Step-by-Step Explanation

Insertion

The insertion operation involves adding a new element to the Min Heap. Python uses heapq.heappush, Java uses heap.add, and C++ uses push_back followed by std::push_heap.

Extracting the Minimum

Extracting the minimum value removes and returns the root element (the minimum) from the heap. Python uses heapq.heappop, Java uses heap.poll, and C++ uses std::pop_heap followed by heap.pop_back.

Getting the Minimum

Getting the minimum value retrieves the root element without removing it. Python and Java use indexing or peek methods, while C++ uses front.

Updating a Key

Updating a key involves modifying an existing value in the heap. Python and Java use built-in methods or functions, while C++ uses std::find to locate the value and then modifies it.

Deleting a Key

Deleting a key removes a specific element from the heap. Python and Java use remove or removeIf, and in C++, std::find is used followed by erase.
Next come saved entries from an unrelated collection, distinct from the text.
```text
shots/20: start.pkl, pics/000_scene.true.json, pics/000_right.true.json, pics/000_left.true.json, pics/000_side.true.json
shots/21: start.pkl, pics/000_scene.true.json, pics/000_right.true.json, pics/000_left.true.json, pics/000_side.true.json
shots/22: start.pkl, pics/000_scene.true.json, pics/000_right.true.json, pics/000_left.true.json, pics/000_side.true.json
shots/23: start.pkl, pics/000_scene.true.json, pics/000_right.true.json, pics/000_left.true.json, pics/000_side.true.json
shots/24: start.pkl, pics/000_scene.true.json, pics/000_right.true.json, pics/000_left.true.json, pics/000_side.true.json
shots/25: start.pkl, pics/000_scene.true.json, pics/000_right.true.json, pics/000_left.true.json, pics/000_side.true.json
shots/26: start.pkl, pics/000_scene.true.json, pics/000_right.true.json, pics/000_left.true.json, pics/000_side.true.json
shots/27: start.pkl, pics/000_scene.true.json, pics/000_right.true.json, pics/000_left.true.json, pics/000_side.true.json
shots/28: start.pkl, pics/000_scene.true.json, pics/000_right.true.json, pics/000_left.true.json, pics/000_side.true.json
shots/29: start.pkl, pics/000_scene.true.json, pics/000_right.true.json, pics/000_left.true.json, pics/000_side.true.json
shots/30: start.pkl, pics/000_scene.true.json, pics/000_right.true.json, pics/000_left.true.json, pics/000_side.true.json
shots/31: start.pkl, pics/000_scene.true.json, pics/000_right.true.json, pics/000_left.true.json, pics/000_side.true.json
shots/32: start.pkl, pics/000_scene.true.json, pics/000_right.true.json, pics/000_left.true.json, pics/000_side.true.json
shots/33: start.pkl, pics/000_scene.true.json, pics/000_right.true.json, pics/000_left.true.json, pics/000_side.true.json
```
Time and Space Complexity Analysis

The time complexity of basic Min Heap operations is crucial for understanding its efficiency. In general:

  • Insertion: O(log n)
  • Extraction of Minimum: O(log n)
  • Getting Minimum: O(1)
  • Updating Key: O(n)
  • Deleting Key: O(n)

The space complexity is O(n) as it depends on the number of elements in the heap.

Real-World Applications

Min Heaps find applications in various real-world scenarios, including:

  1. Dijkstra's Algorithm: Finding the shortest path in a graph.
  2. Huffman Coding: Data compression algorithms.
  3. Task Scheduling: Scheduling tasks based on priority.
  4. Network Routing Protocols: Optimizing data routing in computer networks.

Understanding Min Heaps and their applications is essential for any programmer or computer scientist, as they form the backbone of many efficient algorithms. The ability to implement and manipulate Min Heaps in different programming languages demonstrates a versatile skill set that can be applied across various domains.